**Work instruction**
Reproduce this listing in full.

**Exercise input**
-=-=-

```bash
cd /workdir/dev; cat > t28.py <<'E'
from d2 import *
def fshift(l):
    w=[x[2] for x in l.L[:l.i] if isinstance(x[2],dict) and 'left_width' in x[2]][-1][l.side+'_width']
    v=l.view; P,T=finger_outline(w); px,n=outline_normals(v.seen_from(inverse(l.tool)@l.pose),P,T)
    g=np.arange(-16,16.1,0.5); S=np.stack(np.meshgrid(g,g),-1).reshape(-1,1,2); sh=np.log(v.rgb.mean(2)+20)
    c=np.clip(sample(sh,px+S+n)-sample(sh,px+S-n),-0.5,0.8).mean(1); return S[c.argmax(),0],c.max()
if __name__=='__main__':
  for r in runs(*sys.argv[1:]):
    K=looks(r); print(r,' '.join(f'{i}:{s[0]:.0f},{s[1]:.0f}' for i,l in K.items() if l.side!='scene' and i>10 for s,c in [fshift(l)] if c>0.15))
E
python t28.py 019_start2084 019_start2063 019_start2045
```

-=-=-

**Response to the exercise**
```bash
cd /workdir/dev; cat > t28.py <<'E'
from d2 import *
def fshift(l):
    w=[x[2] for x in l.L[:l.i] if isinstance(x[2],dict) and 'left_width' in x[2]][-1][l.side+'_width']
    v=l.view; P,T=finger_outline(w); px,n=outline_normals(v.seen_from(inverse(l.tool)@l.pose),P,T)
    g=np.arange(-16,16.1,0.5); S=np.stack(np.meshgrid(g,g),-1).reshape(-1,1,2); sh=np.log(v.rgb.mean(2)+20)
    c=np.clip(sample(sh,px+S+n)-sample(sh,px+S-n),-0.5,0.8).mean(1); return S[c.argmax(),0],c.max()
if __name__=='__main__':
  for r in runs(*sys.argv[1:]):
    K=looks(r); print(r,' '.join(f'{i}:{s[0]:.0f},{s[1]:.0f}' for i,l in K.items() if l.side!='scene' and i>10 for s,c in [fshift(l)] if c>0.15))
E
python t28.py 019_start2084 019_start2063 019_start2045
```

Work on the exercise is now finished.